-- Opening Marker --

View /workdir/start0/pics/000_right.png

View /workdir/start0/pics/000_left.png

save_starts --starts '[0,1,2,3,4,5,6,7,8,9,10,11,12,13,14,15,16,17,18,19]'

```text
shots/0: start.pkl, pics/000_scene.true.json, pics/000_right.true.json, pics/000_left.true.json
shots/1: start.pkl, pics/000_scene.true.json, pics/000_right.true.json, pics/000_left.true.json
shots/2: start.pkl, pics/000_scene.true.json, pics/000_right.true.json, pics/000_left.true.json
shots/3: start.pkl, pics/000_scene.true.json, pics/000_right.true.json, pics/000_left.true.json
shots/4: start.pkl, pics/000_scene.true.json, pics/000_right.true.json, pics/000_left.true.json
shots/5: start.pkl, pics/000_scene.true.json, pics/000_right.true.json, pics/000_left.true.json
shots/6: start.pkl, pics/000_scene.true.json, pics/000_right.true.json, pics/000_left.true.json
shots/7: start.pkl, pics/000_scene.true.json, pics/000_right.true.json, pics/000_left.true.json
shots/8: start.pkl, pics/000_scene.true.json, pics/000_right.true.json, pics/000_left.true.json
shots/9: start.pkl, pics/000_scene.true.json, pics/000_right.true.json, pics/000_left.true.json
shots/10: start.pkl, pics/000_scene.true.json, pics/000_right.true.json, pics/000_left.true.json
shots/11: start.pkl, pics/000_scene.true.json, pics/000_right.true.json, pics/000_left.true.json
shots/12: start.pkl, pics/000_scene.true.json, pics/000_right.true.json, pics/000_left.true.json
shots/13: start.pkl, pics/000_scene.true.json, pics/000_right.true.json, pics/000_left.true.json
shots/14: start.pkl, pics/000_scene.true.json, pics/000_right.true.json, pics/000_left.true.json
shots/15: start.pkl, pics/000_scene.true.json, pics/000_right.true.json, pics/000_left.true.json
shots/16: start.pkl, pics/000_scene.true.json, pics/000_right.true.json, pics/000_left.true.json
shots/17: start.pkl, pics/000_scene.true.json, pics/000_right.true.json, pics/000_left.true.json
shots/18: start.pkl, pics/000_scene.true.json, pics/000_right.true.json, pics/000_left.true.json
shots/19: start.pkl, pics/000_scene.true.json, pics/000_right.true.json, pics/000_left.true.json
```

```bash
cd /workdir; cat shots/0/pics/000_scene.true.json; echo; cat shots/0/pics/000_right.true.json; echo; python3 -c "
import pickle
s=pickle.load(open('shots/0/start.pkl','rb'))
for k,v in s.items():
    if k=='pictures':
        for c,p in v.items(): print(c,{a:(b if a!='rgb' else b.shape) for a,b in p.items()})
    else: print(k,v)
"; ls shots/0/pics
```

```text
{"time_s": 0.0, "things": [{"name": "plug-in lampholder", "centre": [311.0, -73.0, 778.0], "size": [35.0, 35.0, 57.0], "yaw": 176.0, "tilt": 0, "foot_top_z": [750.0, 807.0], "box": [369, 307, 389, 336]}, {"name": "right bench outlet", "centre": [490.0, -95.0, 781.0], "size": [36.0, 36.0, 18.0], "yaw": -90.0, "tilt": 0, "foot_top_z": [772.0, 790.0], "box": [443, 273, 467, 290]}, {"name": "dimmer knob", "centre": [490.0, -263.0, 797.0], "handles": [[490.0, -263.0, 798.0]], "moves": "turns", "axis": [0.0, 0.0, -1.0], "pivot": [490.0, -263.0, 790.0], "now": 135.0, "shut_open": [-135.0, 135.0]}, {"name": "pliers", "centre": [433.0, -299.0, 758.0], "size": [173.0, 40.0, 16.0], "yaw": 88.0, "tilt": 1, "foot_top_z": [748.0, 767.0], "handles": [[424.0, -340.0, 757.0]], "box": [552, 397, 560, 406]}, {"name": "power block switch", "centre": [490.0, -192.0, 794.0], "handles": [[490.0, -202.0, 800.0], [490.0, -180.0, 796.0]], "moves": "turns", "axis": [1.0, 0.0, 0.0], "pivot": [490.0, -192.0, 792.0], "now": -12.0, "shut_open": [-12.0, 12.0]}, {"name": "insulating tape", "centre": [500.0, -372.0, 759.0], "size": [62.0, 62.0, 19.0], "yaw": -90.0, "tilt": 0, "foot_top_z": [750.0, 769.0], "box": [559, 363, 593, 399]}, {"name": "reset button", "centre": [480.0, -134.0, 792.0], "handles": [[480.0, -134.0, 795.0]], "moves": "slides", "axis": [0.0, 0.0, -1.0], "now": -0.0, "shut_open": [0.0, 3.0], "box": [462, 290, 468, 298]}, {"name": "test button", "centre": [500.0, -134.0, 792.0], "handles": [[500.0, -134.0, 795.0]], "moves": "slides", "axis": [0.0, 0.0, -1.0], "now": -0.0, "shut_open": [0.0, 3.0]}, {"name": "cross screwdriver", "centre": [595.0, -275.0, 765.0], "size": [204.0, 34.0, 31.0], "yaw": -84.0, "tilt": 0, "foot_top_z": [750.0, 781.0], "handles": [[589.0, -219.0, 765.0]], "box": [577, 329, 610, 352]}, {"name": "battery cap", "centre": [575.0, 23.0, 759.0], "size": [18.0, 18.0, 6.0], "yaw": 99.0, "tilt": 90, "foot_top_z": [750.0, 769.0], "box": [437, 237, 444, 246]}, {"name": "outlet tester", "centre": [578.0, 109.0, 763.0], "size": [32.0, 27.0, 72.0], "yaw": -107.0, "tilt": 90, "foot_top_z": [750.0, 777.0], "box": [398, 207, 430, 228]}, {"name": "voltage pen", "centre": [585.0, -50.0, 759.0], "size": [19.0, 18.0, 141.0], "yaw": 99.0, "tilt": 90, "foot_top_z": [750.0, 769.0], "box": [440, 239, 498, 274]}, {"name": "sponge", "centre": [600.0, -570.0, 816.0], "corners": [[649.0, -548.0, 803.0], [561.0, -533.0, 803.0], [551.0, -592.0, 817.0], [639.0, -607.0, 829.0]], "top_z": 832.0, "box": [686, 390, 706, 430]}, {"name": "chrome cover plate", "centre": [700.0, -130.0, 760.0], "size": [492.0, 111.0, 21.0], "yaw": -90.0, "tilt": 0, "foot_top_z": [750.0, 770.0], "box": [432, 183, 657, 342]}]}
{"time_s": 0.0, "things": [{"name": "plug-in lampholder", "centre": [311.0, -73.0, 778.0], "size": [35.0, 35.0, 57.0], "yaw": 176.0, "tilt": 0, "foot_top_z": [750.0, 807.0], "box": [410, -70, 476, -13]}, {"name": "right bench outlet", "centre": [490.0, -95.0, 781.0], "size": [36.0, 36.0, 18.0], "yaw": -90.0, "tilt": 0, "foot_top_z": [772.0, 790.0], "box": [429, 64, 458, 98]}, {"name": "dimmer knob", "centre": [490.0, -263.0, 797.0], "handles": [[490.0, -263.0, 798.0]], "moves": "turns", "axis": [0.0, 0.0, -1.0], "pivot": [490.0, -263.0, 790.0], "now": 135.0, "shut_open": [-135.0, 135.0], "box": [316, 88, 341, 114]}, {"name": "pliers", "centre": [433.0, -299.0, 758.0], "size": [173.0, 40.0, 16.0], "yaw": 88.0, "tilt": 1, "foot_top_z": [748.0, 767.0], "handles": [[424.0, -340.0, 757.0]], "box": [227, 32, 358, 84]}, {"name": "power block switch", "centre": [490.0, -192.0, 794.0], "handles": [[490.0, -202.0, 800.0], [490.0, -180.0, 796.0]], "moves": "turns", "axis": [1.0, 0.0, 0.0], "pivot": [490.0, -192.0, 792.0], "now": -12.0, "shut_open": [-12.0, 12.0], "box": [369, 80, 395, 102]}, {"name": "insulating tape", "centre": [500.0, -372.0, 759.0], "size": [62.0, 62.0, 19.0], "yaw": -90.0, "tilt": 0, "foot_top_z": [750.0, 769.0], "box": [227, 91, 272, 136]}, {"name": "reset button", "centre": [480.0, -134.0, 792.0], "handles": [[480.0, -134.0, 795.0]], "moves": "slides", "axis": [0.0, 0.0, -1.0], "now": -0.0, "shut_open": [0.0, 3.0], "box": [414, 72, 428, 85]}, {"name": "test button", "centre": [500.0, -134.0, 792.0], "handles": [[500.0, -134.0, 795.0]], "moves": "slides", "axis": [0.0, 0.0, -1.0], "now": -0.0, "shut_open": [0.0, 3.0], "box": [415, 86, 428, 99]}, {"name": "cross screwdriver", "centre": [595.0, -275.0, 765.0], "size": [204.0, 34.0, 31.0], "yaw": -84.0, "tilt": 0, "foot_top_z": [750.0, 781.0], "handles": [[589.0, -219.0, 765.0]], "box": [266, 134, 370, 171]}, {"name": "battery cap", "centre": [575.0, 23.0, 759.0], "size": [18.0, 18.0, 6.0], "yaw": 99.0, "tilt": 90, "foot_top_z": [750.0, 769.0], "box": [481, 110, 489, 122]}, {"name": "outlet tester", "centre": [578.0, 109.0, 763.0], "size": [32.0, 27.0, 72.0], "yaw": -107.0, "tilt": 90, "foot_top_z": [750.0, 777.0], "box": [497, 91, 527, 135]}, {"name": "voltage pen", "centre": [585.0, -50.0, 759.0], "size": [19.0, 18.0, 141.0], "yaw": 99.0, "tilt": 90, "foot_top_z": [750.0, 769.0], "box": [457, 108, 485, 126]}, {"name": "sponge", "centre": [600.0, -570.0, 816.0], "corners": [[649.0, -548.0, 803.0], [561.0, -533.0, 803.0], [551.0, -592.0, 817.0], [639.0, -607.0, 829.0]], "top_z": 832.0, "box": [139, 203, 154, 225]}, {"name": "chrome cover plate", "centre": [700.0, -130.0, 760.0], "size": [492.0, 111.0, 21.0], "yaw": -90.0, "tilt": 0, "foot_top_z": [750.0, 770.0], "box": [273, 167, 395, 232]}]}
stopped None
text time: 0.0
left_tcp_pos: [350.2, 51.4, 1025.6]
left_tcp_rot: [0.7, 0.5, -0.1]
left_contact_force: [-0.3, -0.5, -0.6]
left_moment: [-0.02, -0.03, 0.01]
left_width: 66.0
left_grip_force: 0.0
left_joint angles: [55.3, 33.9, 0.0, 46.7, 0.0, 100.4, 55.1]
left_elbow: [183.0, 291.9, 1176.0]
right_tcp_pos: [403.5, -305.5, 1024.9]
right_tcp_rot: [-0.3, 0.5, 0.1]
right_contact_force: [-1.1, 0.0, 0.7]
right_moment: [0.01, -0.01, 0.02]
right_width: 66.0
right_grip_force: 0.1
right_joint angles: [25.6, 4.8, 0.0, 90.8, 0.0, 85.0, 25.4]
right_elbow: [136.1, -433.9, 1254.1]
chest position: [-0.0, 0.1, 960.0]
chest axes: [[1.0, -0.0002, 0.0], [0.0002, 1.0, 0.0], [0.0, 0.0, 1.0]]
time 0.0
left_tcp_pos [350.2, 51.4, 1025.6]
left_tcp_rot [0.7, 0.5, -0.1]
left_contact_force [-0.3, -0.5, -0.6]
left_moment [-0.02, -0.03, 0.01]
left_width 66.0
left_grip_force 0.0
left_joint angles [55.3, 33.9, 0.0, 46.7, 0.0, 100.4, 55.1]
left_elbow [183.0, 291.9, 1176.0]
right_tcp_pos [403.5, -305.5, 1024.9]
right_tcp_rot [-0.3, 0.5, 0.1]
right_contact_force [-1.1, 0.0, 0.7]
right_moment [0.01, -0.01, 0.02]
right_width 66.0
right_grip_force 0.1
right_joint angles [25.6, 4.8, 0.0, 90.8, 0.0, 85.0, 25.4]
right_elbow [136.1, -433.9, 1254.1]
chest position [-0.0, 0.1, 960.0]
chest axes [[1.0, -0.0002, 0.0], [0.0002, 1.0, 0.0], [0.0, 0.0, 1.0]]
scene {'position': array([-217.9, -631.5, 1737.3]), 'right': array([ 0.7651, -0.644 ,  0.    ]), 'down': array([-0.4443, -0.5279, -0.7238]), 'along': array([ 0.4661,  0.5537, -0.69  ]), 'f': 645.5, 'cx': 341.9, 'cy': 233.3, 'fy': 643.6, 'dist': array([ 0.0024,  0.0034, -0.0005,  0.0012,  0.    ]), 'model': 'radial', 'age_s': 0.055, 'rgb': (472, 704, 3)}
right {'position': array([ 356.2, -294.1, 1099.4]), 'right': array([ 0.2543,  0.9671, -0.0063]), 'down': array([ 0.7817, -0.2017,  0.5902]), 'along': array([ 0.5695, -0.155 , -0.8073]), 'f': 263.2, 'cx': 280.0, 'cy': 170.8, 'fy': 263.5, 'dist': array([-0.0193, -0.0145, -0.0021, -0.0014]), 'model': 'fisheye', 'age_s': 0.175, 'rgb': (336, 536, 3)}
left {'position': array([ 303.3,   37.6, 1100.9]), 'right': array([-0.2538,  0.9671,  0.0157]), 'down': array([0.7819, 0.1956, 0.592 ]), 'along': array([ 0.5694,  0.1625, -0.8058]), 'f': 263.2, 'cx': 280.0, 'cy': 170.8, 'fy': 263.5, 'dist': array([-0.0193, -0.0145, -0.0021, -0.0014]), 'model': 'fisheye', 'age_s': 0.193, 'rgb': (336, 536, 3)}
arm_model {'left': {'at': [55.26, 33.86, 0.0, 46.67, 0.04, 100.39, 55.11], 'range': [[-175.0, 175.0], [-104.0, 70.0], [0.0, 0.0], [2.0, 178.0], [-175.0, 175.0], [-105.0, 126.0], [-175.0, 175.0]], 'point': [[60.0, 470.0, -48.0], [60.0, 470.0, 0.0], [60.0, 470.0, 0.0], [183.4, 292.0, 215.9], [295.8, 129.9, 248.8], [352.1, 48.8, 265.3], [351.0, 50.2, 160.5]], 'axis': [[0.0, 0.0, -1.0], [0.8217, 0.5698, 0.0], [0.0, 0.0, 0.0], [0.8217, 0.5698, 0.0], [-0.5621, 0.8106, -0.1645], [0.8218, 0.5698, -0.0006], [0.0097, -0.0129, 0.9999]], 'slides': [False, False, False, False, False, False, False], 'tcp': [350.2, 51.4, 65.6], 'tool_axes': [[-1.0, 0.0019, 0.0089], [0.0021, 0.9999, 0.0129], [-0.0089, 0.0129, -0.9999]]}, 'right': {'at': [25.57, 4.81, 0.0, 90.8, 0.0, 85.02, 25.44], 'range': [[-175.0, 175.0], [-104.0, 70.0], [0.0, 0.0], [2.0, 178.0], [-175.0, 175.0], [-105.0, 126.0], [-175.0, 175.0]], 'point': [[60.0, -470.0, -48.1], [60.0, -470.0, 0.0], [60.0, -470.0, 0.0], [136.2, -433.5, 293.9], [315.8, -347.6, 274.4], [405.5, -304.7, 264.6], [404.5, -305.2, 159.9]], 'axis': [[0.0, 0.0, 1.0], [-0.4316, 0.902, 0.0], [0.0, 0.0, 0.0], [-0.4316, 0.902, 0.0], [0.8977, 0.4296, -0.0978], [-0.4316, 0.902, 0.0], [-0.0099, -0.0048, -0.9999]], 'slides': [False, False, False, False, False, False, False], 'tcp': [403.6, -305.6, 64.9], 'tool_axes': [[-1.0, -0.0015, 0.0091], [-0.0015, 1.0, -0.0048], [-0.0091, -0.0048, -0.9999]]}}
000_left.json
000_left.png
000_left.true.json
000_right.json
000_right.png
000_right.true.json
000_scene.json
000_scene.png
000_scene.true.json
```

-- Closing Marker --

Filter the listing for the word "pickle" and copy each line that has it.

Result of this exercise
import pickle
s=pickle.load(open('shots/0/start.pkl','rb'))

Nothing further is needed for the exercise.